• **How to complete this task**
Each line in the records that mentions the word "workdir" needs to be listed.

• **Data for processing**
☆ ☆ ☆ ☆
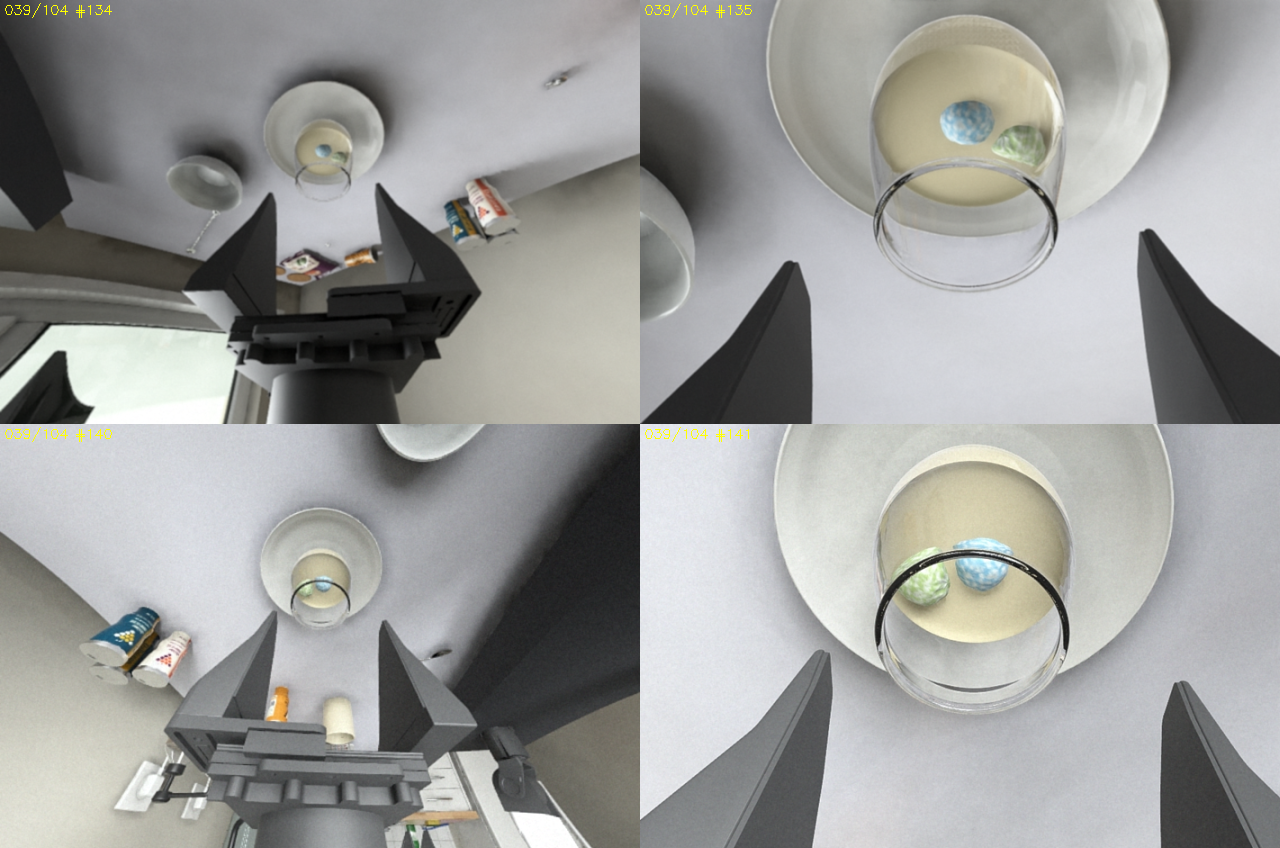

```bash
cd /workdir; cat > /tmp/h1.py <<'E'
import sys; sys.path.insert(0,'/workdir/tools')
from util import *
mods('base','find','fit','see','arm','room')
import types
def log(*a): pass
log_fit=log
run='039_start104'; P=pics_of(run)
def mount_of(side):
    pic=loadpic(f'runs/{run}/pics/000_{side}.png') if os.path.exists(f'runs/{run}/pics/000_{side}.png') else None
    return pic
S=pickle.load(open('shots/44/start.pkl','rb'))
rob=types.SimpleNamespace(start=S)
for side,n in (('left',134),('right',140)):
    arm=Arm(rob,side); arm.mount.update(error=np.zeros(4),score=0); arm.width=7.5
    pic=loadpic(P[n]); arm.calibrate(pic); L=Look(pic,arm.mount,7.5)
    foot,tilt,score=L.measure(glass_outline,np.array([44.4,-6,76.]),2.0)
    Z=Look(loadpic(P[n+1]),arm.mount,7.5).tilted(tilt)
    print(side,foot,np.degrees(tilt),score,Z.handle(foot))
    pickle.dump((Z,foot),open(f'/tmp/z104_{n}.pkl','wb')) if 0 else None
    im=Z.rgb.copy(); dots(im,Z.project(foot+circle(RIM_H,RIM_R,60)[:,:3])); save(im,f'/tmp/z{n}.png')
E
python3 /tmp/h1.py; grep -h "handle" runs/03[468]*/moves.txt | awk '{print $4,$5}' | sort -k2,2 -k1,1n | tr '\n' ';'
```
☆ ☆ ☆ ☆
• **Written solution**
cd /workdir; cat > /tmp/h1.py <<'E'
import sys; sys.path.insert(0,'/workdir/tools')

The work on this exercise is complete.